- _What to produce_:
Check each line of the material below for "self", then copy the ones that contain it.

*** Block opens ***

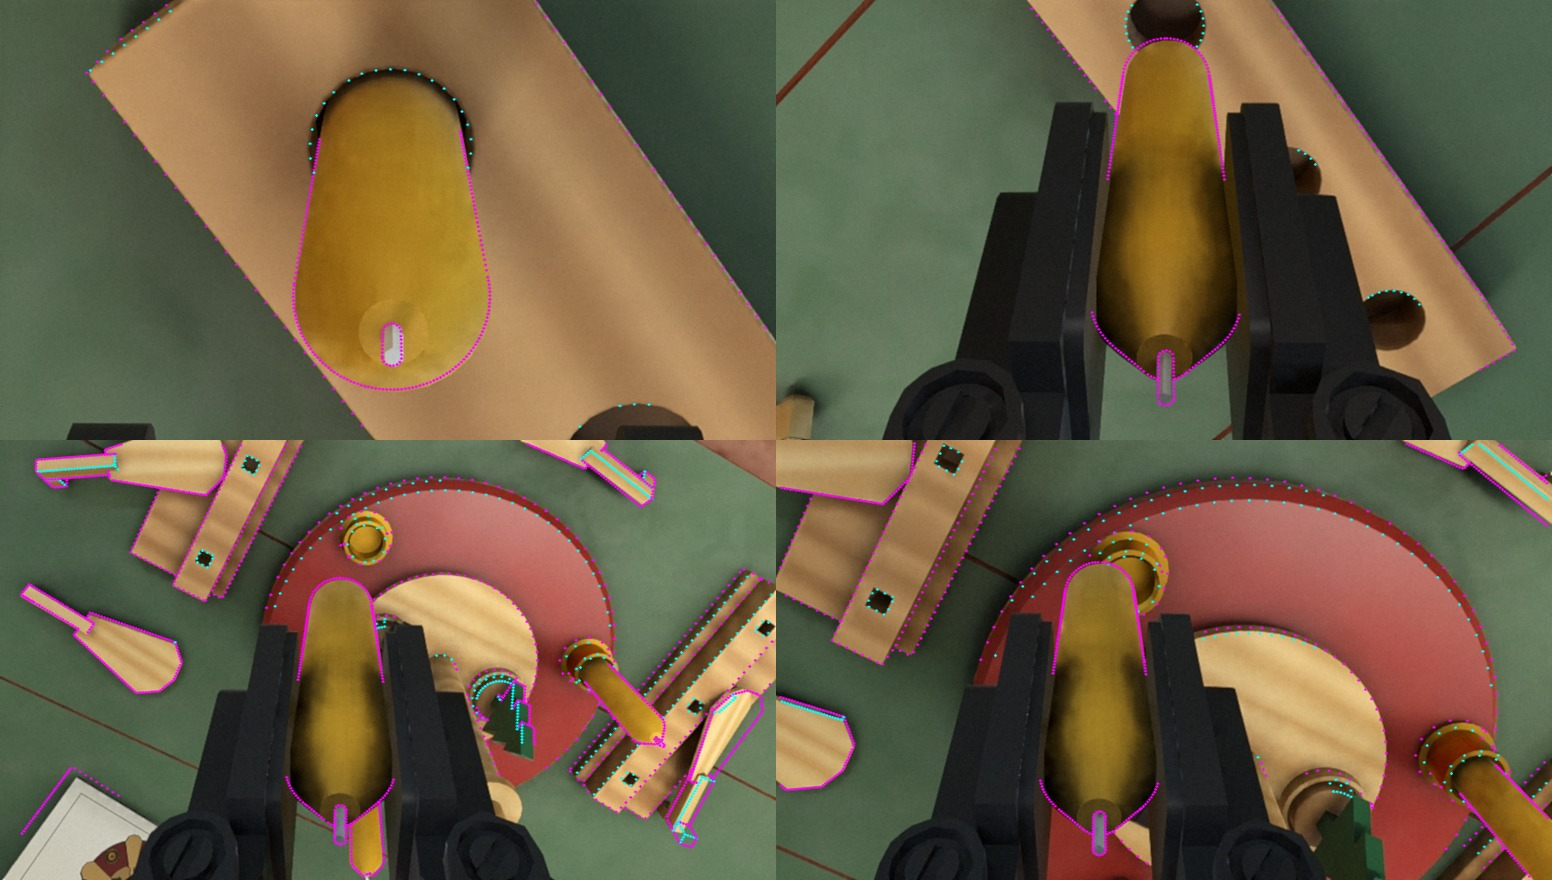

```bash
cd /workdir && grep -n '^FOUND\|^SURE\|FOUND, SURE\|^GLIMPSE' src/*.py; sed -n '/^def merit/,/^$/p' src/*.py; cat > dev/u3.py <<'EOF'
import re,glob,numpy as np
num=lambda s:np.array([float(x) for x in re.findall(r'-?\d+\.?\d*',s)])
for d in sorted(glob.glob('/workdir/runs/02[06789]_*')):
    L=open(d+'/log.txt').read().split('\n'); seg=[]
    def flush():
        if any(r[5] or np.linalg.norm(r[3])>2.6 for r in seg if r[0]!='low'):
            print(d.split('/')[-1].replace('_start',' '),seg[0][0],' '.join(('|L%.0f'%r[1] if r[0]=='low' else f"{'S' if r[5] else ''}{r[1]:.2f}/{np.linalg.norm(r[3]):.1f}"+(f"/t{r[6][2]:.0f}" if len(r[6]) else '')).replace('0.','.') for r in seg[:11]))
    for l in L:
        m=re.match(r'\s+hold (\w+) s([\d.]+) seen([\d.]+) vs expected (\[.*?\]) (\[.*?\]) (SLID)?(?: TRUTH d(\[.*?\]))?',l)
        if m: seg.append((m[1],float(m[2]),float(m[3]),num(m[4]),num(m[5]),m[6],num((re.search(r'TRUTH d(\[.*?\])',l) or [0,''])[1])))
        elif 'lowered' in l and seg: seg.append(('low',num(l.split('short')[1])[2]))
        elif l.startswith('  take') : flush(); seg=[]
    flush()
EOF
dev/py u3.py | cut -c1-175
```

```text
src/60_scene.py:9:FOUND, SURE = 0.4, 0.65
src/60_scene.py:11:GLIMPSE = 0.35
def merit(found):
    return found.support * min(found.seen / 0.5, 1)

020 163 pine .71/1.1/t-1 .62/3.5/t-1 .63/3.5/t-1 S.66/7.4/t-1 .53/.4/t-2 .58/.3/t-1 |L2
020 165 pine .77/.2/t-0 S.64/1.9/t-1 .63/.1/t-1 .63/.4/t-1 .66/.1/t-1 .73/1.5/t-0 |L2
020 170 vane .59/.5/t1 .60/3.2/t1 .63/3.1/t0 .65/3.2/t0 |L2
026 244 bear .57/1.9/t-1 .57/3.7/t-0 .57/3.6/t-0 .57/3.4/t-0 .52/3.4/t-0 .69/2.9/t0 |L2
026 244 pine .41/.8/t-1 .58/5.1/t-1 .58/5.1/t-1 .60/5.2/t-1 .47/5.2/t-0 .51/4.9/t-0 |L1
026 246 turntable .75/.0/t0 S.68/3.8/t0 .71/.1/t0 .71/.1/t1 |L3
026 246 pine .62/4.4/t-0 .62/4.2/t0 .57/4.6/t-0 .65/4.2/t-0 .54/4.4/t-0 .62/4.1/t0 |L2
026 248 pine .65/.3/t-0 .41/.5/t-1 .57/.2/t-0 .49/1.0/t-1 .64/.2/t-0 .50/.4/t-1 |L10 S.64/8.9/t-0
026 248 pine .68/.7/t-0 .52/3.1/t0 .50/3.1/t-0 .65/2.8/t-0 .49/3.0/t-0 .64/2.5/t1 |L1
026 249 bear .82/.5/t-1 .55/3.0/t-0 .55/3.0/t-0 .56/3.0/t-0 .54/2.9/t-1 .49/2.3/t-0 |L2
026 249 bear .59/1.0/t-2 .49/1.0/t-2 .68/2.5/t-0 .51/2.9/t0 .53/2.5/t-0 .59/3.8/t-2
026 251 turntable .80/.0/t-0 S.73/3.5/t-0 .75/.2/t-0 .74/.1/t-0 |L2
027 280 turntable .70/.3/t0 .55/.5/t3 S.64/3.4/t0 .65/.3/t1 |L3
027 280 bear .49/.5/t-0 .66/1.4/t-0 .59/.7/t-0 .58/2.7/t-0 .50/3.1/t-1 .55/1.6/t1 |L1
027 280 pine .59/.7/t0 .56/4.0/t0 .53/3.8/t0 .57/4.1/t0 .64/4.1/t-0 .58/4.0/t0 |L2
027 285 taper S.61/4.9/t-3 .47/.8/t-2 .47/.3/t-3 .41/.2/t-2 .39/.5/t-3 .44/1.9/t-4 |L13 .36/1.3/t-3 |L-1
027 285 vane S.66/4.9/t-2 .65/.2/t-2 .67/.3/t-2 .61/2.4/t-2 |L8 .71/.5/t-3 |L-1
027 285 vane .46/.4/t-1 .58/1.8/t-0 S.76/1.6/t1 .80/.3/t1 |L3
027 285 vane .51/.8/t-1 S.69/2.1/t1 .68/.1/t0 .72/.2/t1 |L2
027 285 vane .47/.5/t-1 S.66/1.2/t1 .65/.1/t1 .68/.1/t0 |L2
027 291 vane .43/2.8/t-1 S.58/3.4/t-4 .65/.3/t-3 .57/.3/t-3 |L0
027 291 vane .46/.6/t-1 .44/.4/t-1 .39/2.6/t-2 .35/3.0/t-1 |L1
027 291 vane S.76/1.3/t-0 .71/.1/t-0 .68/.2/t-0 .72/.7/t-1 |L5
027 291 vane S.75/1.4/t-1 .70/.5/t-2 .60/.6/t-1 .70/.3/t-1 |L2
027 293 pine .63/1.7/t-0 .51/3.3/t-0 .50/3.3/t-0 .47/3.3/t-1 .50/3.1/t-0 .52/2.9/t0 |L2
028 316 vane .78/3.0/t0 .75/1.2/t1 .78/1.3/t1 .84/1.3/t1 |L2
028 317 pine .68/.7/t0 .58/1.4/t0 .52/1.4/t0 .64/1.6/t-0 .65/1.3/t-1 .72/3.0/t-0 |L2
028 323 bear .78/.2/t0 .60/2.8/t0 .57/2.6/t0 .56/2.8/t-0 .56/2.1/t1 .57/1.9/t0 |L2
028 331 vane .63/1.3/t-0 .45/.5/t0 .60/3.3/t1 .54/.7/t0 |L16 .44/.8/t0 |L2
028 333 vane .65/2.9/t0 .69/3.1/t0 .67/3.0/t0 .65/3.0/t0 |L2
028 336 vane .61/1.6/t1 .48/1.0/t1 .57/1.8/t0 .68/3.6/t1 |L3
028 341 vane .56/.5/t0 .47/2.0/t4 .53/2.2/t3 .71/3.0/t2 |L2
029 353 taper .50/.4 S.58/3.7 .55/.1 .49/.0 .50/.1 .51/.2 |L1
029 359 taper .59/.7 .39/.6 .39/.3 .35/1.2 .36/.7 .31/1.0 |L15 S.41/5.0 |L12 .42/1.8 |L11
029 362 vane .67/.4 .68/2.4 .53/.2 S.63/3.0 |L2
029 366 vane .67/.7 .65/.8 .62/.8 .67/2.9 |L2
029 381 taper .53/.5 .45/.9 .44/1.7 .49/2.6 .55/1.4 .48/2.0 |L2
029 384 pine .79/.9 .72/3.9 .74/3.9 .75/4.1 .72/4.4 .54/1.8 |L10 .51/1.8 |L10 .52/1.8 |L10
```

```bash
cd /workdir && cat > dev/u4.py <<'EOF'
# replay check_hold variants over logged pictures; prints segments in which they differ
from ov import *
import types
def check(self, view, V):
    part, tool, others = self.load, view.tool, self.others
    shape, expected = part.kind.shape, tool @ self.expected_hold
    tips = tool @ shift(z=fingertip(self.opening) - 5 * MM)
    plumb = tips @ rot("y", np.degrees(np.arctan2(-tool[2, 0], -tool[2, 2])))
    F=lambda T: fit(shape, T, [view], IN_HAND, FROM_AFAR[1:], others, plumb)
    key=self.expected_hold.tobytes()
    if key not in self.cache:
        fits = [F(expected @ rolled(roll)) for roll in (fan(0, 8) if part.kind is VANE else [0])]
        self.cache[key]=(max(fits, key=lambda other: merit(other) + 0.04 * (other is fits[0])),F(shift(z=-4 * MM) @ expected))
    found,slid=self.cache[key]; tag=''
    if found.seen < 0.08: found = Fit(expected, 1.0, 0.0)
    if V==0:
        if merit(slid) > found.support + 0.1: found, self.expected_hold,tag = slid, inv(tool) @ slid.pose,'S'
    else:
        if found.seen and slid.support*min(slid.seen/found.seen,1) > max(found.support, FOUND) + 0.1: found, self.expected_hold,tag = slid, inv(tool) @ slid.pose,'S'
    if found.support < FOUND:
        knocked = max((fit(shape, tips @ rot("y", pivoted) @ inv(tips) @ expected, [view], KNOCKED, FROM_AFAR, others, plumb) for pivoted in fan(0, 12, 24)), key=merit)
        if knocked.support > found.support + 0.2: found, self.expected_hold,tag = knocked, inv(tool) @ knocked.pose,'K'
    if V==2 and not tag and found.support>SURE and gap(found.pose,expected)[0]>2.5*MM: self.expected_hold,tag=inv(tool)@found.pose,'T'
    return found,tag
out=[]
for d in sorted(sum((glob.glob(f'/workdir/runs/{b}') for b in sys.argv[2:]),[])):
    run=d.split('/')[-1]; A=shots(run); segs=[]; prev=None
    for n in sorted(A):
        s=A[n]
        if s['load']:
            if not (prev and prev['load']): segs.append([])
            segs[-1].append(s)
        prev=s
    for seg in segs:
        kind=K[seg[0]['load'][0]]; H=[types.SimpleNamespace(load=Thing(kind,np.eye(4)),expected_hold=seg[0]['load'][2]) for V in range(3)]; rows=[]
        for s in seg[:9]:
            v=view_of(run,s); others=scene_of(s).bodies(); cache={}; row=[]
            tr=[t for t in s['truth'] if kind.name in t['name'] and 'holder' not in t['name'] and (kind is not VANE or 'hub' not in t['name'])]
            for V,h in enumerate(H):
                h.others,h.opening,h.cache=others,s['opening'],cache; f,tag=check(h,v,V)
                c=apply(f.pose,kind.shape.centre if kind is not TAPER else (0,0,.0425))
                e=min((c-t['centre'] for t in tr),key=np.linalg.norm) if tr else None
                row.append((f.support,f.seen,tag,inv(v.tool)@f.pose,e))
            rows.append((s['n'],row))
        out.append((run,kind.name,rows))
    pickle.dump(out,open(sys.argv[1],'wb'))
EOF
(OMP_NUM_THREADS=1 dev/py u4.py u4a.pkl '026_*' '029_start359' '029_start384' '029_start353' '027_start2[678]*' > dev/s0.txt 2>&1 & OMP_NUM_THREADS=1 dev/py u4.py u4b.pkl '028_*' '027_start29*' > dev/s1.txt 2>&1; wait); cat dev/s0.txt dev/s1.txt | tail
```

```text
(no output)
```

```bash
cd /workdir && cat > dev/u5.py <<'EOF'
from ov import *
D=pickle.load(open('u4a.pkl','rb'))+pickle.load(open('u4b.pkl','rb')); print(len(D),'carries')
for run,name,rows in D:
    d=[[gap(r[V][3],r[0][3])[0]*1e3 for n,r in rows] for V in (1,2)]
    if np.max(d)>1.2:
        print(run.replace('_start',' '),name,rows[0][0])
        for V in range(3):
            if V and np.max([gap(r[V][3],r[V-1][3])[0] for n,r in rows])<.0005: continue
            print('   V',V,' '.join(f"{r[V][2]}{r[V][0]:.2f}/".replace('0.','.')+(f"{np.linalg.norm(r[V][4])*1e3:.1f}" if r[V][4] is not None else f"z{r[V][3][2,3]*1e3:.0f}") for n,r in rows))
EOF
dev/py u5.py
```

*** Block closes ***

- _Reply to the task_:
def check(self, view, V):
    part, tool, others = self.load, view.tool, self.others
    shape, expected = part.kind.shape, tool @ self.expected_hold
    tips = tool @ shift(z=fingertip(self.opening) - 5 * MM)
    key=self.expected_hold.tobytes()
    if key not in self.cache:
        self.cache[key]=(max(fits, key=lambda other: merit(other) + 0.04 * (other is fits[0])),F(shift(z=-4 * MM) @ expected))
    found,slid=self.cache[key]; tag=''
        if merit(slid) > found.support + 0.1: found, self.expected_hold,tag = slid, inv(tool) @ slid.pose,'S'
        if found.seen and slid.support*min(slid.seen/found.seen,1) > max(found.support, FOUND) + 0.1: found, self.expected_hold,tag = slid, inv(tool) @ slid.pose,'S'
        if knocked.support > found.support + 0.2: found, self.expected_hold,tag = knocked, inv(tool) @ knocked.pose,'K'
    if V==2 and not tag and found.support>SURE and gap(found.pose,expected)[0]>2.5*MM: self.expected_hold,tag=inv(tool)@found.pose,'T'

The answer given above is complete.